Ex-public school lobbyist journeys from critic to supporter of choice

Published February 10, 2015

by Brian Lewis, former lobbyist NCAE, published in News and Observer, February 9, 2015.

From 2008 to 2013, I was the front line of defense against all proposals before the General Assembly that would privatize public education, including tax credits for students with special needs, opportunity scholarships for children living in poverty and charter school expansion.

I opposed all efforts to "drain funds from public schools," especially for private schools that I described as "unaccountable" and "scams" for the North Carolina taxpayer and the children they served.

Then life happened.

In December, my daughter enrolled in a private school in Raleigh, a heart-wrenching decision our family made after six great years in public schools. This past fall, Isabel found herself in a middle school environment for which she was unprepared and ill-suited. She was sinking in a new setting nearly void of the nurturing teacher-student relationships we enjoyed a year ago.

From the start, we advocated within the system for Isabel through emails, teacher conferences and calls with administrators. Eventually, testing accommodations were made. Still, Isabel was slipping away. She dreaded school, we dreaded school, and it was clear the teachers dreaded it, too. We hit the wall in November and came to the conclusion that public middle school was not the answer. In fact, it was the problem.

We found a small private school that emphasized music and foreign language in its K-8 curriculum. Class size averaged six students to one teacher, which supported the school's philosophy that each child requires a learning plan that fits his or her particular needs and strengths and that no child should ever face a choice between achieving and failure.

Today, Isabel is the child we know from elementary school. She joyfully attends school where she has quality teachers (mainly former public school teachers who want to teach rather than serve as standardized test proctors) who pull out Isabel's strengths in learning, including her love of writing and art.

This experience is not only about my daughter's education. It has become my education. I can afford this option for my daughter, but what about the thousands of families, unlike me, who cannot afford tuition to send their child to a private school? Don't their daughters' struggles count, too?

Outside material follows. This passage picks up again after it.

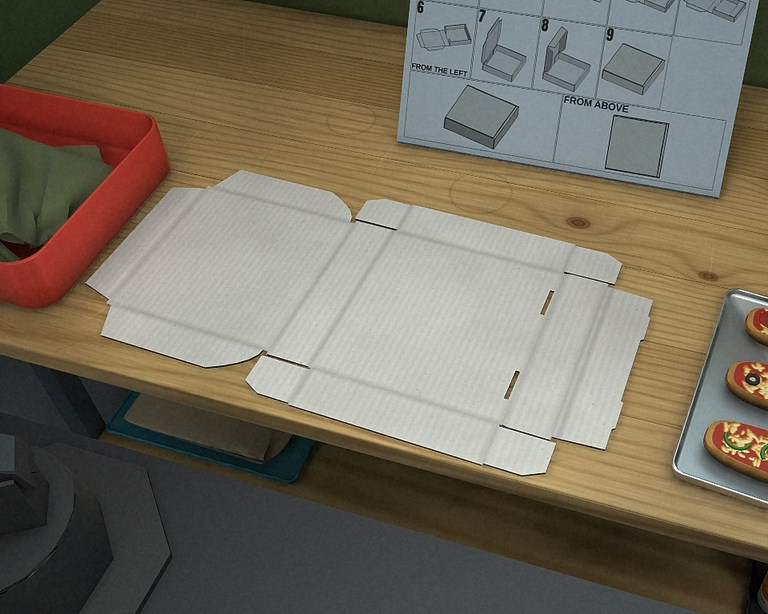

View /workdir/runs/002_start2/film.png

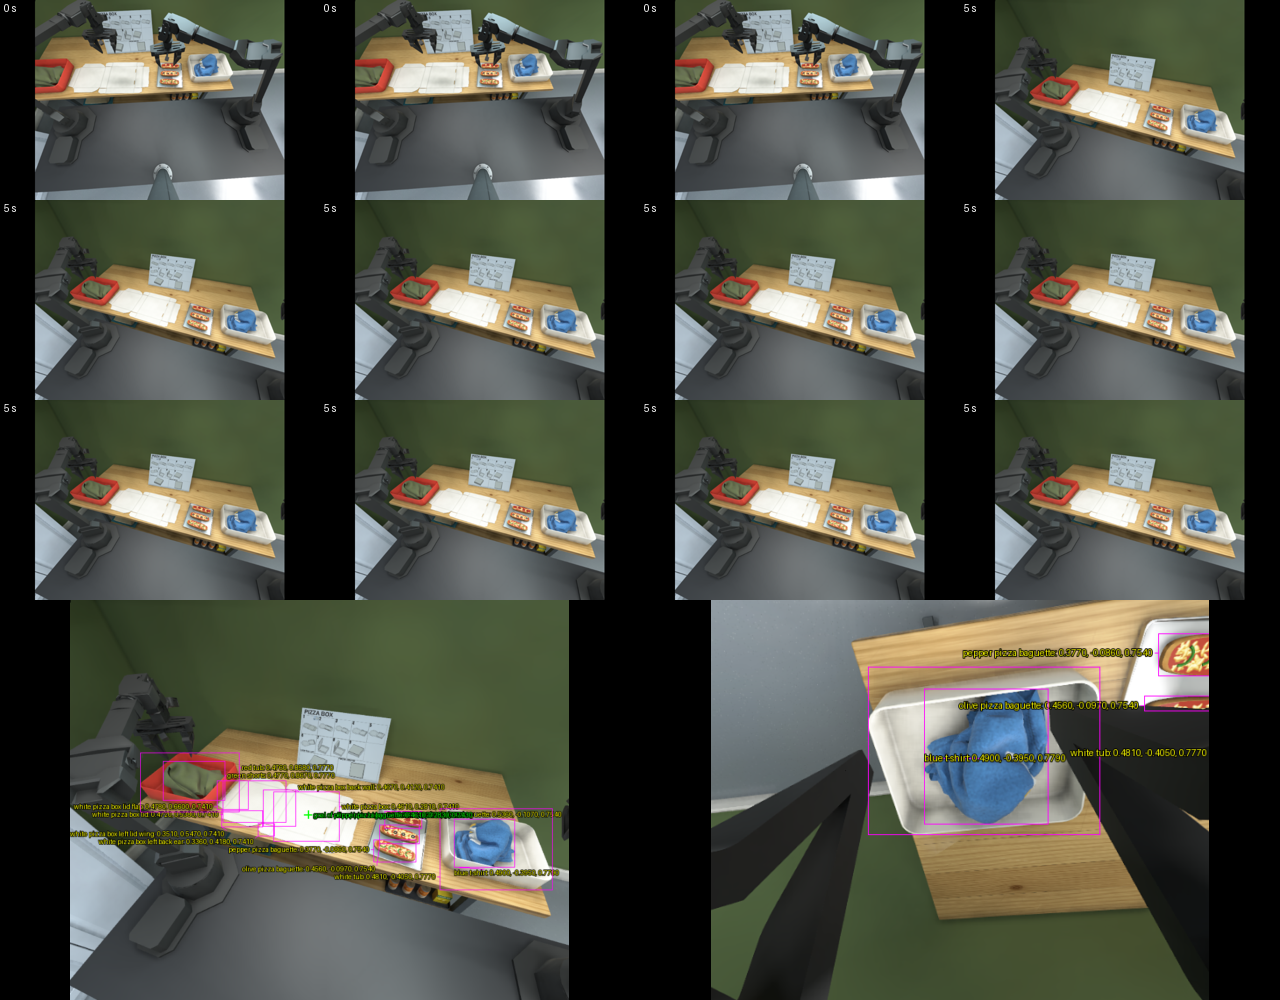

The answer is they should. Sadly, if I hadn't had this very personal challenge, I could still be on the opposite side of the private school doors trying to keep them shut to parents who desperately need this option.

I recall prior "off-the-record" conversations I had with Darrell Allison, president of Parents for Educational Freedom in North Carolina. He said to me one time: "Brian, all too often the debate around parental school choice from many of our elected officials and even our courts is what we are to do for those children educationally; however, the debate would shift dramatically when those same leaders had to wrestle with what they would do if it was their child."

He's right.

It is about my child, and your child, and children all across this state who deserve the best we can give, just as private school was the best Isabel's mother and I could give her.

This experience has changed me, and I want it to better shape the dialogue about school choice in North Carolina. It's not just our state's poor and underachieving schools where kids are being left behind. It's in every school in North Carolina, because sometimes public schools are not a good fit for all students.

So after an education like I've never had before, I am re-entering the debate, still an avid believer in our public schools but a supporter of school choice, including opportunity scholarships, and public charter schools.

Brian Lewis is the former chief lobbyist for the N.C. Association of Educators

February 10, 2015 at 8:20 am
Frank Burns says:

You have discovered what many others have discovered about our public schools, the learning environment is poor and parents are pulling their kids out when the opportunity of charter, private or home schools becomes feasible. That's the way it is, do you want to fix it or just let the decline continue?

February 10, 2015 at 5:23 pm
Rip Arrowood says:

You do realize that approximately 1/4 of NC Charter schools had below average or failing grades...?

A much higher percentage than NC's Public Schools....

February 11, 2015 at 11:20 am
Richard Bunce says:

I realize that the parents of those children will decide whether that Charter School is delivering the education they want for their children and take appropriate action... a choice they do not have when their only choice is a failed traditional government school.

February 10, 2015 at 10:07 am
Pam Oesterling says:

Thank you, thank you, thank you. So perfectly written and true. I have three older boys from a previous marriage that did well in their older years in public school. I now have an eight year old boy, and he has shown that he really needs a private school. I do not have the funds to provide that for him. I am blessed this year to be using a voucher for him. I hope for him that he will continue to be able to go next year. It is so true that we just really don't know until we go through it. Thank you for your honesty.

Pam Oesterling

February 10, 2015 at 2:04 pm
Richard Bunce says:

Let the government education industrial complex opposition research begin... Koch/Pope/ALEC connections dreamed up... they have a traitor and he must be punished.

It shouldn't require a personal experience to realize the value of freedom in all that we do. I would like to hear more about his experiences with how the opposition to education choice functioned... that is a valuable service he could provide.

February 11, 2015 at 8:19 am
Rick Barton says:

sending your kids to government schools is child abuse.